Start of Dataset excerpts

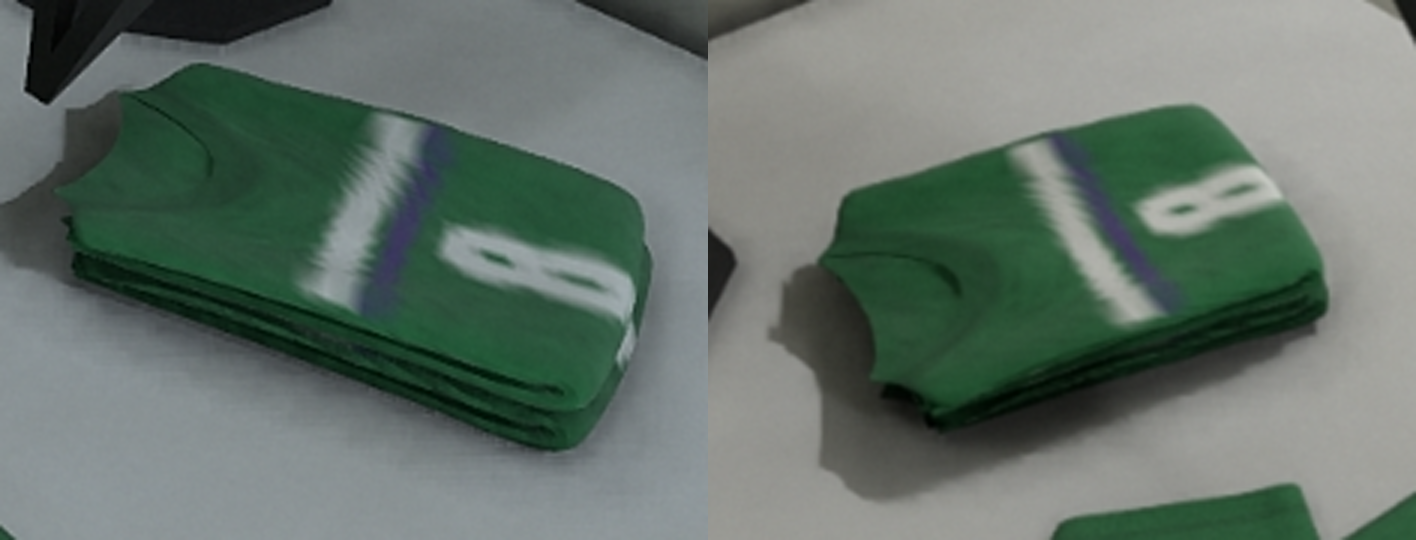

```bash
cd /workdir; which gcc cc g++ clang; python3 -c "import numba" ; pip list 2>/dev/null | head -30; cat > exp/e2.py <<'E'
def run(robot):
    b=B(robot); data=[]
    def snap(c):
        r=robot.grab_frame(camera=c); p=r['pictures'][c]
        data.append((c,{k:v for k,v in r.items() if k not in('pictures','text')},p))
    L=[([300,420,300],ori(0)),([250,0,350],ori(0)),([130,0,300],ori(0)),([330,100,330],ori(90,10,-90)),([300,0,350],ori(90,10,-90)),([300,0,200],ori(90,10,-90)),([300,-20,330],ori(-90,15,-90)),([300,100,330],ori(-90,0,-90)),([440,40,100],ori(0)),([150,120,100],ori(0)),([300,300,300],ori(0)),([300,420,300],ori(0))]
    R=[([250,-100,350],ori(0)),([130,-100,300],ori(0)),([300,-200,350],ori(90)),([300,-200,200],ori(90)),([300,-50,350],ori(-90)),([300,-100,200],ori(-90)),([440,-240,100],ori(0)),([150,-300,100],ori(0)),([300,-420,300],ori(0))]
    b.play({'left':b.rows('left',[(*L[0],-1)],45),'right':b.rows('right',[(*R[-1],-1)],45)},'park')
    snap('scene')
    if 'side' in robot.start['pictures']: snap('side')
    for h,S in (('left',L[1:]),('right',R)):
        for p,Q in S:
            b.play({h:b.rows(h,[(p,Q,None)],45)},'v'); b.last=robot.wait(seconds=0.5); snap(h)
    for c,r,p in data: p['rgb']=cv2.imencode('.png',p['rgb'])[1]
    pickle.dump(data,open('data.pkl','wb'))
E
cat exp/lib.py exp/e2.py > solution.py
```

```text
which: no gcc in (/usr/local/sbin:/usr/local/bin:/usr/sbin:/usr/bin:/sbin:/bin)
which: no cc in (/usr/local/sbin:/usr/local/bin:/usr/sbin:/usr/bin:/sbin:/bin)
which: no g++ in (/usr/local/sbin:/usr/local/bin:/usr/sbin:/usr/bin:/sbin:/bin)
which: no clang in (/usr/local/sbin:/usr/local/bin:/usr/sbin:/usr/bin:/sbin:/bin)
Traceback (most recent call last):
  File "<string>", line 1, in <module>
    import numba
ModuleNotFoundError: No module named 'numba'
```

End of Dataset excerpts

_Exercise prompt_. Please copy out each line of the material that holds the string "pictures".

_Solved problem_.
        r=robot.grab_frame(camera=c); p=r['pictures'][c]
        data.append((c,{k:v for k,v in r.items() if k not in('pictures','text')},p))
    if 'side' in robot.start['pictures']: snap('side')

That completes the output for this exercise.